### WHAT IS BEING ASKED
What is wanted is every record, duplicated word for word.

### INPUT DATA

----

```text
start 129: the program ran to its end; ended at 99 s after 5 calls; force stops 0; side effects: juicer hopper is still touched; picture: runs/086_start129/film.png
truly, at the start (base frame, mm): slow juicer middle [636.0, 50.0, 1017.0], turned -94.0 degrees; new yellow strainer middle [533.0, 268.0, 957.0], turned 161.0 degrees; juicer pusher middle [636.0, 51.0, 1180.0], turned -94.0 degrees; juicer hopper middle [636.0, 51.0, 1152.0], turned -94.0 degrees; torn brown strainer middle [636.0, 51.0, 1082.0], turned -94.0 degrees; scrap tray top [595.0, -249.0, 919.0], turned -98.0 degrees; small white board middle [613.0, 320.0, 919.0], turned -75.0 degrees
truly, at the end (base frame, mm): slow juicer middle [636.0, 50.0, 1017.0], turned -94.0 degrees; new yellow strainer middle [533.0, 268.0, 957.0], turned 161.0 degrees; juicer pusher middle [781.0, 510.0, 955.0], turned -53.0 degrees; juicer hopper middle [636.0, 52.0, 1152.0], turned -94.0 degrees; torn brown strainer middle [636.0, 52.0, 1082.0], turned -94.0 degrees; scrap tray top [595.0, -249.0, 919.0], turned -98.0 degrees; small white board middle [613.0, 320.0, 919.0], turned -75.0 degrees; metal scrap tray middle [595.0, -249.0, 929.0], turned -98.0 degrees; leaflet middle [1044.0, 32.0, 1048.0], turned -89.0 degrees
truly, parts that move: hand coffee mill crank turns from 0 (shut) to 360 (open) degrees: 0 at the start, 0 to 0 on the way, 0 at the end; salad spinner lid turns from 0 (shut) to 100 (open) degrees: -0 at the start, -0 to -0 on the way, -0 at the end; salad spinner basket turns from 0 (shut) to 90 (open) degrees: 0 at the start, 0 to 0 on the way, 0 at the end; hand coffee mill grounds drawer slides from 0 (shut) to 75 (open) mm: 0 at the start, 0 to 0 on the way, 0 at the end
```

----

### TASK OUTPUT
```text
start 129: the program ran to its end; ended at 99 s after 5 calls; force stops 0; side effects: juicer hopper is still touched; picture: runs/086_start129/film.png
truly, at the start (base frame, mm): slow juicer middle [636.0, 50.0, 1017.0], turned -94.0 degrees; new yellow strainer middle [533.0, 268.0, 957.0], turned 161.0 degrees; juicer pusher middle [636.0, 51.0, 1180.0], turned -94.0 degrees; juicer hopper middle [636.0, 51.0, 1152.0], turned -94.0 degrees; torn brown strainer middle [636.0, 51.0, 1082.0], turned -94.0 degrees; scrap tray top [595.0, -249.0, 919.0], turned -98.0 degrees; small white board middle [613.0, 320.0, 919.0], turned -75.0 degrees
truly, at the end (base frame, mm): slow juicer middle [636.0, 50.0, 1017.0], turned -94.0 degrees; new yellow strainer middle [533.0, 268.0, 957.0], turned 161.0 degrees; juicer pusher middle [781.0, 510.0, 955.0], turned -53.0 degrees; juicer hopper middle [636.0, 52.0, 1152.0], turned -94.0 degrees; torn brown strainer middle [636.0, 52.0, 1082.0], turned -94.0 degrees; scrap tray top [595.0, -249.0, 919.0], turned -98.0 degrees; small white board middle [613.0, 320.0, 919.0], turned -75.0 degrees; metal scrap tray middle [595.0, -249.0, 929.0], turned -98.0 degrees; leaflet middle [1044.0, 32.0, 1048.0], turned -89.0 degrees
truly, parts that move: hand coffee mill crank turns from 0 (shut) to 360 (open) degrees: 0 at the start, 0 to 0 on the way, 0 at the end; salad spinner lid turns from 0 (shut) to 100 (open) degrees: -0 at the start, -0 to -0 on the way, -0 at the end; salad spinner basket turns from 0 (shut) to 90 (open) degrees: 0 at the start, 0 to 0 on the way, 0 at the end; hand coffee mill grounds drawer slides from 0 (shut) to 75 (open) mm: 0 at the start, 0 to 0 on the way, 0 at the end
```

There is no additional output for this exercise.